Silence falls between us. Heavier now. Weighted with my admission.
"You're blaming yourself for something that wasn't in your control," he says finally. Not sympathetic. Just observing. "That's a waste of energy."
"Easy to say when you're not the one who—"
"I'd make the same choice again." He cuts me off. Voice flat. Certain. "Saved those civilians knowing exactly what it would cost me. Would do it tomorrow if the situation repeated. That's not guilt. That's consequences I accepted."
I stare at him. "You don't regret it?"
"Regret doesn't change outcomes. It just makes you hesitate next time." He stands, collecting dishes. "You followed protocol because that's what you were trained to do. Your mentor died because medevac was delayed, not because you weren't brave enough to steal a helicopter."
The bluntness should sting. Instead it cuts through the fog I've been carrying for months.
"So I should just... stop feeling guilty?" It sounds ridiculous when I say it out loud.
His mouth tilts up slightly. Not quite sympathy. "You'll feel however you feel. But beating yourself up over decisions you made with incomplete information in impossible situations?" He shrugs. "That's just you making yourself suffer twice."
We sit in comfortable silence for the first time since I crashed into his plane yesterday. Something shifts between us—not exactly understanding, but recognition. Two people who made impossible choices and lived with the aftermath.
"You're not what I expected." He says it quietly. Statement of fact rather than judgment.
"What did you expect?"
"Someone who'd break under pressure. Soft academic who couldn't handle real danger." He studies me across the table. "You're tougher than you look."
"You're less of an asshole than you pretend to be." The words slip out before I can stop them.
Surprise flickers across his face. Then his mouth tilts up again. "Don't spread that around. Bad for my reputation."
"Your secret's safe with me." I'm smiling. Can't help it. This version of him—slightly less guarded, more human—is dangerously appealing in ways the cold survivalist wasn't.
Wrong. So wrong. I can't afford to like him.
Can't afford to see him as anything except temporary safety until this nightmare ends and I can get back to my life.
Except my life is destroyed. Research equipment gone.
Data wiped or burned. Trail cameras probably smashed to pieces by now.

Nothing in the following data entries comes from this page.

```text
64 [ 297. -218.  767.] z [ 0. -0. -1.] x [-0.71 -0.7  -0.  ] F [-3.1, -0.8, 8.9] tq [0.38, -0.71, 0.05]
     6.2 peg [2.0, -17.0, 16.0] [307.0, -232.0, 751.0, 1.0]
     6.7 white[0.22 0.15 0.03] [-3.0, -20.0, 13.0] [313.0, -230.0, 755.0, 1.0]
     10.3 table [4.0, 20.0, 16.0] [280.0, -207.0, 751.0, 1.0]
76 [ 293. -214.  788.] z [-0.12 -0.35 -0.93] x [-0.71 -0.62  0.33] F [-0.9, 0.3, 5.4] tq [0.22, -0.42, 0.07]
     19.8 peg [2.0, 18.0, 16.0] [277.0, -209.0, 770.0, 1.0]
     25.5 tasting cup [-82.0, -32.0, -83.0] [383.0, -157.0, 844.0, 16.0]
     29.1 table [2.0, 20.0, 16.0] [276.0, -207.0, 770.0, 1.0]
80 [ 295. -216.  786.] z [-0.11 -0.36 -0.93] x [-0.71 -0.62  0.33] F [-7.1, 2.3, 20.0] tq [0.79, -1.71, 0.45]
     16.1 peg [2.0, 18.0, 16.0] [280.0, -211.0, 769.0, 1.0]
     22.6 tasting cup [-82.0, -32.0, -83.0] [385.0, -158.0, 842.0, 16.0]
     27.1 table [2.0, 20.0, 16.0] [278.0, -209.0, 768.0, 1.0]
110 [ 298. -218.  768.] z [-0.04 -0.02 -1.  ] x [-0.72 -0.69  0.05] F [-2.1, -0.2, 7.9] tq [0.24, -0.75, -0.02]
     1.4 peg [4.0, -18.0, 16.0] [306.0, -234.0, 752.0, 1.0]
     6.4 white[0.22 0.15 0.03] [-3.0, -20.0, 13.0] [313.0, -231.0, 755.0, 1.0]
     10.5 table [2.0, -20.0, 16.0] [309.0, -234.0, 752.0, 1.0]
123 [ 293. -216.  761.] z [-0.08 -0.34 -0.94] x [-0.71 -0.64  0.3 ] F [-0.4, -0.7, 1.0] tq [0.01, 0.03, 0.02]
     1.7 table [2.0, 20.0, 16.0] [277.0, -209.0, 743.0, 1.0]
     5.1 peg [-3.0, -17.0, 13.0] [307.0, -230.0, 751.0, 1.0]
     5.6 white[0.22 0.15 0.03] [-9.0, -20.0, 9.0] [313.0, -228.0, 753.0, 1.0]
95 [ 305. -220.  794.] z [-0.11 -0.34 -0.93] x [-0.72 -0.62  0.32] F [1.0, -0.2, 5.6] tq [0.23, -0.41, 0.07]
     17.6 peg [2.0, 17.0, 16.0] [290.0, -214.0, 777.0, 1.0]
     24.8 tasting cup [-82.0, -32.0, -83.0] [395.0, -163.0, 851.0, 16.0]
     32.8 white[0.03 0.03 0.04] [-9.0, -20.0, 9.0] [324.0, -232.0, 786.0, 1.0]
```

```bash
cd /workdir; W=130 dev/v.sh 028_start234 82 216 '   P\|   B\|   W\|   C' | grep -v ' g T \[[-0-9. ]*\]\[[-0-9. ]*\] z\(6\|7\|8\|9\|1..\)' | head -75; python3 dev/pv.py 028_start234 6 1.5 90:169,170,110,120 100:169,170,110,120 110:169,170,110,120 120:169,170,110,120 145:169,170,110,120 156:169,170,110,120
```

Everything I worked for reduced to ash because I was in the wrong place at the wrong time.
"Where do you go from here?" He asks it like he's reading my thoughts. "After this. When the traffickers are handled and you're safe."
"I don't know." The admission scares me more than the men with guns.
"They probably destroyed everything. All my equipment.
My data. Months of work gone. And I've got nothing to show for the grant that funded me.
Try explaining to a review board why you can't provide results because you accidentally documented human trafficking instead of wolf migration patterns. "
"Someone who values what you found." His voice is firm. Certain. "Someone who recognizes that courage matters more than careful career planning."
"Is that what you did? Valued courage over career?"
"I valued living with myself over living according to someone else's rules." He stands, collecting dishes. "That's all anyone can do."
We clear dinner in synchronized silence. Comfortable now in ways we weren't this morning. The awkwardness has faded, replaced by something more dangerous—familiarity.
But physical attraction hasn't dimmed. If anything, the connection makes it worse. Makes me notice how his shoulders move when he washes dishes. How his hands look soapy and capable. How his voice rumbles when he makes small comments about cabin maintenance.
By the time we retreat to separate areas—him to check equipment, me to the bedroom—I'm wound tight with need. Aching. Wet. Conscious of him moving through the cabin like I'm tracking prey instead of avoiding temptation.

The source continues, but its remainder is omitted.